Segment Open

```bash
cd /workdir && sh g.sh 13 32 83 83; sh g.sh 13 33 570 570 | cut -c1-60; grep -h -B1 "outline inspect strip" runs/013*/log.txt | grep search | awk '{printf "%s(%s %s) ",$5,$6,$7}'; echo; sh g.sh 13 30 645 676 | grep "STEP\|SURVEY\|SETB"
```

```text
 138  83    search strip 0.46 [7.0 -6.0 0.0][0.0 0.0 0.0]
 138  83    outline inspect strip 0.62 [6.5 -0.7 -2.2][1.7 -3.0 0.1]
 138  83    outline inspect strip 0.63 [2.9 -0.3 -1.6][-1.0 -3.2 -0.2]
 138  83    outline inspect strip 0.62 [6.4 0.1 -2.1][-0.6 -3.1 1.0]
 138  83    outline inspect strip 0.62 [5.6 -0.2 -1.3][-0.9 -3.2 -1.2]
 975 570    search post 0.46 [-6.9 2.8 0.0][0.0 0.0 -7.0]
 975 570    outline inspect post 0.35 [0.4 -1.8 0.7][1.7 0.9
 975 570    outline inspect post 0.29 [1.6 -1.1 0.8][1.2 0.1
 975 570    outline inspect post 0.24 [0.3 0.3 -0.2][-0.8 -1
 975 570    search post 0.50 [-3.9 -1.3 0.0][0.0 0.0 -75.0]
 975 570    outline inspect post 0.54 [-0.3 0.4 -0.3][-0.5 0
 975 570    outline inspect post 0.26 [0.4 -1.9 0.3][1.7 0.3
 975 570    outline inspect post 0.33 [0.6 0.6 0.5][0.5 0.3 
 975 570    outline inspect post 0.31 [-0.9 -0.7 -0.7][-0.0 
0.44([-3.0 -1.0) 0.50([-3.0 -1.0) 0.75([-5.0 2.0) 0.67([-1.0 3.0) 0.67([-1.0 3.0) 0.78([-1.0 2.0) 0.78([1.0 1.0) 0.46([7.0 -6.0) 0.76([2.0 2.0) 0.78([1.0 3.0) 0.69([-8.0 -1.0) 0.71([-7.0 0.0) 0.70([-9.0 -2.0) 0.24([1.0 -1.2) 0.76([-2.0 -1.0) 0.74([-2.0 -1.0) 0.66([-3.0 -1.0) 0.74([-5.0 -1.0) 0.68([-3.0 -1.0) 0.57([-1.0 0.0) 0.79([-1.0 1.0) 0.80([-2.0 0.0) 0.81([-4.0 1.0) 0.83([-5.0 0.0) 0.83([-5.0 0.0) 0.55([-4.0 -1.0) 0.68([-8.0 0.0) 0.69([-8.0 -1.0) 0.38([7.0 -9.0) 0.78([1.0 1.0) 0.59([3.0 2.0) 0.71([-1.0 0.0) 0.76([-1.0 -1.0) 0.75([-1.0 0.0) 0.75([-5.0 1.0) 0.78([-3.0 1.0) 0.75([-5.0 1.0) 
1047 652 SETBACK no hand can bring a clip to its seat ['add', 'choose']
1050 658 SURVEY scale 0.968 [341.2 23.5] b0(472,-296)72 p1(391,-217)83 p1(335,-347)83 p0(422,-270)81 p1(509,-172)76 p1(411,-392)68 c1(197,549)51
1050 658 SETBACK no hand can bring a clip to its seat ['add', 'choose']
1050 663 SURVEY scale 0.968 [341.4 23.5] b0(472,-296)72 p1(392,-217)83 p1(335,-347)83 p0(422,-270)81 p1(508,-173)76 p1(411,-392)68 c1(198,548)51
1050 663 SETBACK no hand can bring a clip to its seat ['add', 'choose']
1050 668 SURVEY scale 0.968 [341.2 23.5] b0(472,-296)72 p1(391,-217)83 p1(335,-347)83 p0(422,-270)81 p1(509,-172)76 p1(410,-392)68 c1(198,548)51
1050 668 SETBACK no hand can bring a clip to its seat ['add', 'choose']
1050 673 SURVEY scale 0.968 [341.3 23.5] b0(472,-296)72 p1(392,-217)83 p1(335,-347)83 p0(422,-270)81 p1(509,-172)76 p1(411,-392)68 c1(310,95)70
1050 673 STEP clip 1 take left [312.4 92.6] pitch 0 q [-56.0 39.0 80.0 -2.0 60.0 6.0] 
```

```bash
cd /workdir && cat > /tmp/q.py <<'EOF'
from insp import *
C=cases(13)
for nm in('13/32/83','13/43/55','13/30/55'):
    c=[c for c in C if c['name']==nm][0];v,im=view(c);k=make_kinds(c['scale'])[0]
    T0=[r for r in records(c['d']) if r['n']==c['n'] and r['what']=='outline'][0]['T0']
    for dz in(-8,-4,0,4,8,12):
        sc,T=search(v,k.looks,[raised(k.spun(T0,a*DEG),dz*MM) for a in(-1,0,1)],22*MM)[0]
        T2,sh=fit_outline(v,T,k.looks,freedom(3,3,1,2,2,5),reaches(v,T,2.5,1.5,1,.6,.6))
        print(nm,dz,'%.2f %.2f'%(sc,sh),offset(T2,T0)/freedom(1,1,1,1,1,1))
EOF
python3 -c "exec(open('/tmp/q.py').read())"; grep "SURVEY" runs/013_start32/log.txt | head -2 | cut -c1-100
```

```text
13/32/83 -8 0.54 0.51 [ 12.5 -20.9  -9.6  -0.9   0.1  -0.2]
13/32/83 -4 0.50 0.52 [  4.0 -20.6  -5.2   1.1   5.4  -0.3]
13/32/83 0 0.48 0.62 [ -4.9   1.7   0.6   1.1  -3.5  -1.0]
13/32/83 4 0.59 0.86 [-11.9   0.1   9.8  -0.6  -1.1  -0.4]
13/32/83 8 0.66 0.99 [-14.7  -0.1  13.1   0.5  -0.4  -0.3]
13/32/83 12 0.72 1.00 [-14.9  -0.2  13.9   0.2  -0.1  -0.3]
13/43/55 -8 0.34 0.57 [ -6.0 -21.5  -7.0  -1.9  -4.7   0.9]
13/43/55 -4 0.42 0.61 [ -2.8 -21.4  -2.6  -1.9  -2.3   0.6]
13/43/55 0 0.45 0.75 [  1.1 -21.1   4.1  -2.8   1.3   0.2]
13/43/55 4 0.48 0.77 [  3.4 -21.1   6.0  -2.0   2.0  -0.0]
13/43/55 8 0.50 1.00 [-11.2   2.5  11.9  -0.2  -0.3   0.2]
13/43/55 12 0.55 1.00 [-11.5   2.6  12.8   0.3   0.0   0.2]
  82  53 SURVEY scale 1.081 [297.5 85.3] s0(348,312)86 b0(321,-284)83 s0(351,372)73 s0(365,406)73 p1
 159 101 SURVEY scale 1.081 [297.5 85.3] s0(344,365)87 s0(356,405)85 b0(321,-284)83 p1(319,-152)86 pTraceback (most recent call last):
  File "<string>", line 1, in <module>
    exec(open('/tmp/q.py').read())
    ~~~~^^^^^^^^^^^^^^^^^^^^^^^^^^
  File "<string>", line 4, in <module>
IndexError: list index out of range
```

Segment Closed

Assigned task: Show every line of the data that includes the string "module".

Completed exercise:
  File "<string>", line 1, in <module>
  File "<string>", line 4, in <module>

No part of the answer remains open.